The undersigned hereby appoints Babatunde Awodiran and
Yvonne Winkler von Mohrenfels, signing singly, his or her true
and lawful attorney-in-fact to:

(1) apply for and obtain on behalf of the undersigned the necessary access
codes to file Forms 3, 4, 5 and 144, pursuant to Section 16(a) of the Securities
Exchange Act of 1934 and Rule 144 of the Securities Act of 1933, respectively,
electronically via the EDGAR system pursuant to Regulation S-T and the rules
thereunder, and

(2) act in a filing agent capacity to perform any and all acts for and on behalf
of the undersigned which may be necessary to complete the filing of any such
Form 3, 4, 5 and 144 with the U.S. Securities and Exchange Commission and
any other authority in accordance with Section 16(a) of the Securitie
Exchange Act of 193

The undersigned hereby grants to the attorney-in-fact the full power and
authority, for me and on my behalf, to perform all acts necessary and proper
to be done in the exercise of the rights and powers hereby granted.
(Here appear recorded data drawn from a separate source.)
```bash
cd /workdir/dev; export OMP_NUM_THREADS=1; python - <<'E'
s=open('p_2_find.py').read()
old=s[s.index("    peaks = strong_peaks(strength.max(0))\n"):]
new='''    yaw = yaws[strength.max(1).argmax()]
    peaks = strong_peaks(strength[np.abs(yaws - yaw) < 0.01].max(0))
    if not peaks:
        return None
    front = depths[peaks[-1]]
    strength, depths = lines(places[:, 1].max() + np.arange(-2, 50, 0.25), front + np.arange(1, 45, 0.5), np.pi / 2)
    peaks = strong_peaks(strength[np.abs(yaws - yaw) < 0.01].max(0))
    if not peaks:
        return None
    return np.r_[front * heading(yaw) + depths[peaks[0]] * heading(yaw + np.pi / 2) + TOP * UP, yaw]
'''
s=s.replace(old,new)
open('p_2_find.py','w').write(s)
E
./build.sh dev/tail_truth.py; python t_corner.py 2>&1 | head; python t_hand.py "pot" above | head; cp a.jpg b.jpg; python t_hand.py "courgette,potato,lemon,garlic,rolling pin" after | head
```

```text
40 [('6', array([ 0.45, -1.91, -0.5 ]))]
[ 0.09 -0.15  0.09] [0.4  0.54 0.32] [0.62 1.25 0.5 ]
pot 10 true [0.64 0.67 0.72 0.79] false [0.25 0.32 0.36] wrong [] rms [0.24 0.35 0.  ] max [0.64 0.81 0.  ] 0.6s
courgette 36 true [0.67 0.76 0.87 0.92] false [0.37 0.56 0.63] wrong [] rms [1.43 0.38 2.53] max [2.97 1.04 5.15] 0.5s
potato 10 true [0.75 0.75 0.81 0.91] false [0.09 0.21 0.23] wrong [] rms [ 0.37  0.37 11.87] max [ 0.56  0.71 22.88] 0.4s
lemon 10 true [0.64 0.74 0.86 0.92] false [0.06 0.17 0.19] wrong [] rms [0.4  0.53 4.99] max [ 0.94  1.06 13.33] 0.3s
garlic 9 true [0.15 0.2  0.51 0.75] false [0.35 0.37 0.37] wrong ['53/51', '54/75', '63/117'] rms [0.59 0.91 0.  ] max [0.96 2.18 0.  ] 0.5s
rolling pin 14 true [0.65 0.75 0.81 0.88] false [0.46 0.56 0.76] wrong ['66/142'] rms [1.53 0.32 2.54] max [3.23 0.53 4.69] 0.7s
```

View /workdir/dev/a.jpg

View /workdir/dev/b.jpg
The undersigned acknowledges that the foregoing individual is acting under
this Power of Attorney at the request of the undersigned, and is not assuming
any of the undersigned?s responsibilities to comply with Section 16 of the
Securities Exchange Act of 1934 or Rule 144 of the Securities Act of 1933.

The attorney-in-fact shall be authorized to act under this Power of Attorney
only so long as such attorney-in-fact is an officer of Ashland Global Holdings
Inc., or until such time as this Power of Attorney has been revoked, annulled
or set aside.

This Power of Attorney supersedes any and all powers of attorney previously
granted to the attorney-in-fact with regard to the aforementioned; provided,
however, that any action or actions taken prior hereto pursuant to such
superseded powers shall not be deemed to be unauthorized by virtue of this
document.

IN WITNESS WHEREOF, the undersigned has executed this Power of
Attorney as of this 23rd day of November, 2021.